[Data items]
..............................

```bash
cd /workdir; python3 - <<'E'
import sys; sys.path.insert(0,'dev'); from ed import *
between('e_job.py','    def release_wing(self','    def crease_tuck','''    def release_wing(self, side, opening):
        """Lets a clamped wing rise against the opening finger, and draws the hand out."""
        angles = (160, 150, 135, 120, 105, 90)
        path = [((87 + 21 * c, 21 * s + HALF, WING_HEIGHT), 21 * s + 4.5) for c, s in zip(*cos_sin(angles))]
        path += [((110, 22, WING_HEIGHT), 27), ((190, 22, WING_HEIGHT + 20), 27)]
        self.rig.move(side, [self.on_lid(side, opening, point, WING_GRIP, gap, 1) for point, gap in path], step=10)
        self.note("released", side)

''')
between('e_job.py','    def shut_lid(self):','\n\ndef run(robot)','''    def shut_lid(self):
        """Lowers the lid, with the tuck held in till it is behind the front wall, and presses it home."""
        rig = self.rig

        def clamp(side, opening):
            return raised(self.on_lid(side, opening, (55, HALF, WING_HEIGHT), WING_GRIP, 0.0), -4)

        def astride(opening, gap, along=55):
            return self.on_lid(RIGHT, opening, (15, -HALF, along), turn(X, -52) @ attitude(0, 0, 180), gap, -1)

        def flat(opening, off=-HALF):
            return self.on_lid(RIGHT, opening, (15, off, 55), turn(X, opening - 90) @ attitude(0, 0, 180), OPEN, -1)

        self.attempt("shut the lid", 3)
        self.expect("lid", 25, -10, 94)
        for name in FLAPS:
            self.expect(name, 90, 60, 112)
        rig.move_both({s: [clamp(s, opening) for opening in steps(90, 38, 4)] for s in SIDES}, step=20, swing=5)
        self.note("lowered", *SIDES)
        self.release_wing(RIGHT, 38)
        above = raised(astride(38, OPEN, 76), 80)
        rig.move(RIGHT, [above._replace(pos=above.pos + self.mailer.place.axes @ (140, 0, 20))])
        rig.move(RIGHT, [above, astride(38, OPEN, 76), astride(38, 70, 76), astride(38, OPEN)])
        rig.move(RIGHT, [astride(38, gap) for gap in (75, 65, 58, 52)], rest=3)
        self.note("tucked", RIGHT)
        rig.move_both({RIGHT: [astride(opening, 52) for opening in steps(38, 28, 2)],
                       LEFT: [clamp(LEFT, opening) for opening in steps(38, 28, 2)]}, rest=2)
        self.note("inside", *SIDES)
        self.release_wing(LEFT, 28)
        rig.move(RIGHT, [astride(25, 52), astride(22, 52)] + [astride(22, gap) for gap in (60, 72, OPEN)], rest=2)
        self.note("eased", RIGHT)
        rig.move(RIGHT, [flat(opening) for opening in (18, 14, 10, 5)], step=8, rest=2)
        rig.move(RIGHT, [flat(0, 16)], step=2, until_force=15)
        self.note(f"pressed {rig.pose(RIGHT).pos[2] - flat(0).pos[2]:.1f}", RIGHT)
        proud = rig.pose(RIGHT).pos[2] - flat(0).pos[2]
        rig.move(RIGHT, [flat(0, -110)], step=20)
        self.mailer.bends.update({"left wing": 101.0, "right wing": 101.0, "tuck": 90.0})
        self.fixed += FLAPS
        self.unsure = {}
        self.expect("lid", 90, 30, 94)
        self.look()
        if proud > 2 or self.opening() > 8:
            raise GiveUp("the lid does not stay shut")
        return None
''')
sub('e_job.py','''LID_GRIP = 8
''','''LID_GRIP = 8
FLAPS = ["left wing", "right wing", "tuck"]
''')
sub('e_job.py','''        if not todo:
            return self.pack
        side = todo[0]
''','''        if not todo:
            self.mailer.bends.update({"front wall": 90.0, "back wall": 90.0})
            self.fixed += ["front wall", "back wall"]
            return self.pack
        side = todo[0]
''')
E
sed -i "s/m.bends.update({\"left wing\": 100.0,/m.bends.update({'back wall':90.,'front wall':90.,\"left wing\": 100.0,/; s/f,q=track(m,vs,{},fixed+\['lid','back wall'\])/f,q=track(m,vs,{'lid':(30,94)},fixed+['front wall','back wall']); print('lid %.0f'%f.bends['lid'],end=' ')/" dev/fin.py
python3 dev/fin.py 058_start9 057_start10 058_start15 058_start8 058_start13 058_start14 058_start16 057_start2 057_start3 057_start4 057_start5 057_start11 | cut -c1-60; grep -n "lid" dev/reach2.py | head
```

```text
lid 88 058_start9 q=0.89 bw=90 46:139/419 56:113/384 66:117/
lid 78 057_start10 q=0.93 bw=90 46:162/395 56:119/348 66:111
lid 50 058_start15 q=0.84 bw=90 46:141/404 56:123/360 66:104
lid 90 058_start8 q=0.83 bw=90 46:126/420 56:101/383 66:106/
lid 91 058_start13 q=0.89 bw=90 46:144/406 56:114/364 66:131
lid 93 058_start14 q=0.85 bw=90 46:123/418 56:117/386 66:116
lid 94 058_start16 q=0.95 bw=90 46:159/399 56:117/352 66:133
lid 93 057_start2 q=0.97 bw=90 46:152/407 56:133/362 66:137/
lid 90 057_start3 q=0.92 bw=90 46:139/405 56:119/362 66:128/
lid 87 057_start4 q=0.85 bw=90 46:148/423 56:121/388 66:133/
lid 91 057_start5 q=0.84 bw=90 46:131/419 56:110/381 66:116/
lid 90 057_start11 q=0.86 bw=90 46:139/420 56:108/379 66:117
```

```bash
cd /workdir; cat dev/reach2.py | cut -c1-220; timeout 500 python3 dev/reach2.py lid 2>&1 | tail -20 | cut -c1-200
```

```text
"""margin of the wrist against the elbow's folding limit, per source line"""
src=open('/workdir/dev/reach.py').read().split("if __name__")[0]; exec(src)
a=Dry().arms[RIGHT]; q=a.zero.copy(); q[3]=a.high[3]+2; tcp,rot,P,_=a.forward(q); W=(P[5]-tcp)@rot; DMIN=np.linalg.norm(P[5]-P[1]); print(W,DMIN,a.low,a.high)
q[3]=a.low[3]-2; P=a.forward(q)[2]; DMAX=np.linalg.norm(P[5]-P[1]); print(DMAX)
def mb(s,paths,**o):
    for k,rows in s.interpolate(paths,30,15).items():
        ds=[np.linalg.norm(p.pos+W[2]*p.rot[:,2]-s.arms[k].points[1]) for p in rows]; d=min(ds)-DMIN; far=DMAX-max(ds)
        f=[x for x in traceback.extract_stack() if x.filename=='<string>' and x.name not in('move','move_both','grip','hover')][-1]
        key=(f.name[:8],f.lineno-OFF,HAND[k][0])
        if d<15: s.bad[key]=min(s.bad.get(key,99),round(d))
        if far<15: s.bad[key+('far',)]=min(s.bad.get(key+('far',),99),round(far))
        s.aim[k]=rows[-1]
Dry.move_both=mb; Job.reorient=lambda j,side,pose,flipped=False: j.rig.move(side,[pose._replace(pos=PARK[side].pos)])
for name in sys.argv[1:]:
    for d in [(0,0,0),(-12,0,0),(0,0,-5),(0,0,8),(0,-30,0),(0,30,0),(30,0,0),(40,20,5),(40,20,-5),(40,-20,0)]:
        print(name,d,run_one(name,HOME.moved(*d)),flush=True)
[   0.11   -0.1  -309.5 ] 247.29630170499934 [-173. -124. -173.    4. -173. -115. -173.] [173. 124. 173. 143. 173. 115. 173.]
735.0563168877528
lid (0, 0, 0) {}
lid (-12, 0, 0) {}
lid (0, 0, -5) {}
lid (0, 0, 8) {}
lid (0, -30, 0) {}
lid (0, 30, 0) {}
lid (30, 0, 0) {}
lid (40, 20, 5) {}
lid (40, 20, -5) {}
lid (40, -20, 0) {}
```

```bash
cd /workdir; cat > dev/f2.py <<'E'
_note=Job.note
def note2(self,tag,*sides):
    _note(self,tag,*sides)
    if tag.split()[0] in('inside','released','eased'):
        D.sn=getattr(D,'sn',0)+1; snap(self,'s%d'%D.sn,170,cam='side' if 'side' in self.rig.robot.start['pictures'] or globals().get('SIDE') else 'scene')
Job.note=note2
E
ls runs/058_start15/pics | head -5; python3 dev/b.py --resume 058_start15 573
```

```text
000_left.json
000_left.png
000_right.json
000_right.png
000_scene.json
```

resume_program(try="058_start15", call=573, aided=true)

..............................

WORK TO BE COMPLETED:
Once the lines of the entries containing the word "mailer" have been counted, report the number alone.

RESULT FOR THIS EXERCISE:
3